The Donaldson Correctional Facility houses 1,500 of Alabama’s most vicious criminals. In 2002, fed up with their crappy rehab programs, administrators allowed 36 prisoners to take an intense Vipassana meditation course, involving 10 days of complete silence and soul-searching. The remarkable results are captured in the doc The Dhamma Brothers, financed in part by
Weezer’s Rivers Cuomo, whose life was changed by Vipassana. “What struck me was how similar my experience is in the meditation course to how it is for these criminals serving life sentences,” says Cuomo. “A few years ago, I might have felt a tremendous fear, and now I can walk into things feeling perfectly peaceful.” He relates to a statement in the movie by a convicted murderer named Grady Bankhead. “He said, ‘I’ve been on death row for eight years, and this 10-day course was harder,’” says Cuomo. “I can relate to that.”
* * * *
“I know I sound like a fucking cock right now,” says
Kings of Leon frontman Caleb Followill, “but this is the first time I’ve really been proud of myself, track for track.” After a grueling 2007 tour, and Caleb’s recent surgery to repair his arm after a fistfight with his brother Nathan (”Nathan won”), the Kings planned to take a well-deserved break.
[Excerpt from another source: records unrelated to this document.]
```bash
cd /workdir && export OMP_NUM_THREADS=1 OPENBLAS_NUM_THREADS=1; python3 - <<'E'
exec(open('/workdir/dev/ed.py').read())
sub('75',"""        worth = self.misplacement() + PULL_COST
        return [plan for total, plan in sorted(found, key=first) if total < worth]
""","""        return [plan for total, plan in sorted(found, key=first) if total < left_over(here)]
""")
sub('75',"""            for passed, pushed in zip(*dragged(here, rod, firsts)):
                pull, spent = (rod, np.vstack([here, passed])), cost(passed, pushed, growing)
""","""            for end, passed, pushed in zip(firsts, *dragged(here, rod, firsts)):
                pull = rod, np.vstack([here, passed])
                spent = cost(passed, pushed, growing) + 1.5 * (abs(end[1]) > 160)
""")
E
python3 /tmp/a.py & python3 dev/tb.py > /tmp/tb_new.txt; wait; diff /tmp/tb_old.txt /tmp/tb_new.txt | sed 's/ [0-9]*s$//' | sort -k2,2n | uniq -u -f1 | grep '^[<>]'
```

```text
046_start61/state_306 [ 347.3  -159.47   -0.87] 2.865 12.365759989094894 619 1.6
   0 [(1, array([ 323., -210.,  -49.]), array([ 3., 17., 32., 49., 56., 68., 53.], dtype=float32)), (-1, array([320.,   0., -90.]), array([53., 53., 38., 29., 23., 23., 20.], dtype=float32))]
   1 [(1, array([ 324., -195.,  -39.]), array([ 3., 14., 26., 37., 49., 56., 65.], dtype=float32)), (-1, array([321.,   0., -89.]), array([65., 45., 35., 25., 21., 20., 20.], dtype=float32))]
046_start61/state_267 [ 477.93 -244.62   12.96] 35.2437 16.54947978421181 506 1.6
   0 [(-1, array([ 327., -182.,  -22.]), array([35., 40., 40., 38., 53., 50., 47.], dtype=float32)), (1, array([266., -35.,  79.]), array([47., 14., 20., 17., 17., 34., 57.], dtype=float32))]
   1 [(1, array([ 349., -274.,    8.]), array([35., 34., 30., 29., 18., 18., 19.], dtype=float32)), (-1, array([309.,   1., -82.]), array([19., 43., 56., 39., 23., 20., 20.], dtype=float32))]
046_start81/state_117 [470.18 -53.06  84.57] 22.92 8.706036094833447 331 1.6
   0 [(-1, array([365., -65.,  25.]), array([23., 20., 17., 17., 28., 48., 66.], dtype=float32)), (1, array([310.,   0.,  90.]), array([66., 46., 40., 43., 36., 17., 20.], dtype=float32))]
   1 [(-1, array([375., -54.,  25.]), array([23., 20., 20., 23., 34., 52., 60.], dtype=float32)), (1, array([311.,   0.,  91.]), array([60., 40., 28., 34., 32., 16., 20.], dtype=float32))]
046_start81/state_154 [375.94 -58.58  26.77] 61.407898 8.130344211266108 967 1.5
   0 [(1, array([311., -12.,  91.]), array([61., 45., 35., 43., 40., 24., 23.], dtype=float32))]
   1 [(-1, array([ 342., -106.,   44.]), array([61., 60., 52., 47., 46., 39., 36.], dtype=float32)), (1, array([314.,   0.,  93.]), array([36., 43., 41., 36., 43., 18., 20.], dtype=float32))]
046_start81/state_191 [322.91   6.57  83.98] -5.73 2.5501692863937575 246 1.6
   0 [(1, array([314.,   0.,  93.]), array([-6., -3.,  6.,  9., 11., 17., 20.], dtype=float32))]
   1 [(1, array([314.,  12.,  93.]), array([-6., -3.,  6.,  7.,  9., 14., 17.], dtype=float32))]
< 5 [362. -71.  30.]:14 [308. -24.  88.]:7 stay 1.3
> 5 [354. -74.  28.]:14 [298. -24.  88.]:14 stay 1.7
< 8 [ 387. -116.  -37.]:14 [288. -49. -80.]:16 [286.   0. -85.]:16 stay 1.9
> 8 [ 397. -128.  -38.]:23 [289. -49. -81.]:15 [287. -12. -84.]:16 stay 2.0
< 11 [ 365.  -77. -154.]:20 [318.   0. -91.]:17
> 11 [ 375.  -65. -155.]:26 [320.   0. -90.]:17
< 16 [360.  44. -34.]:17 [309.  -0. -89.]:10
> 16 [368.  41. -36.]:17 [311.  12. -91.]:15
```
But when we called them, they were at Nashville’s Blackbird Studio wrapping up their fourth disc, out in September. Three days after his surgery, Caleb says he removed his arm from a sling and began writing: “I don’t know if it was the pills or what, but the melodies were so much stronger than anything I’ve ever done — it’s just really beautiful songs.” In addition to the pills, the band members say they drank all day to fuel songs like “Cold Desert” and “Crawl.” (In the latter, Caleb touches on politics: “Let’s just say that Sean Penn is gonna like us more,” he says.) “We had to get drunk because we all have girlfriends to go home to and deal with,” he says, before passing the phone to drummer Nathan, who adds, “Caleb just blew a .12 on the Breathalyzer we have here.”
* * * *
“It felt like a historic moment,” says Colin Meloy, whose band
the Decemberists warmed up a crowd of 75,000 at the recent Barack Obama rally in Portland, Oregon. “I watched him speak, and I have to say, looking out at the crowd, I was proud to be a Portlander.” The Decemberists first caught a glimpse of Obama at a speech in Milwaukee, on the day of the Virginia Tech shootings in 2007, and were blown away by his “off-the-cuff, subdued and reflective speech.” So they threw their hat in the ring. “We’re never the most appropriate band for an upbeat rally — inevitably there are a few dead babies in a Decemberists song,” says Meloy. “But we were happy to be involved.” He adds that the Obama camp even provided a festival-style stage next to the podium. “They made sure we could do our full show practically,” he says. “I think that says a lot about what we can expect from an Obama administration.” Seriously? “Totally.”
[Photo: Getty]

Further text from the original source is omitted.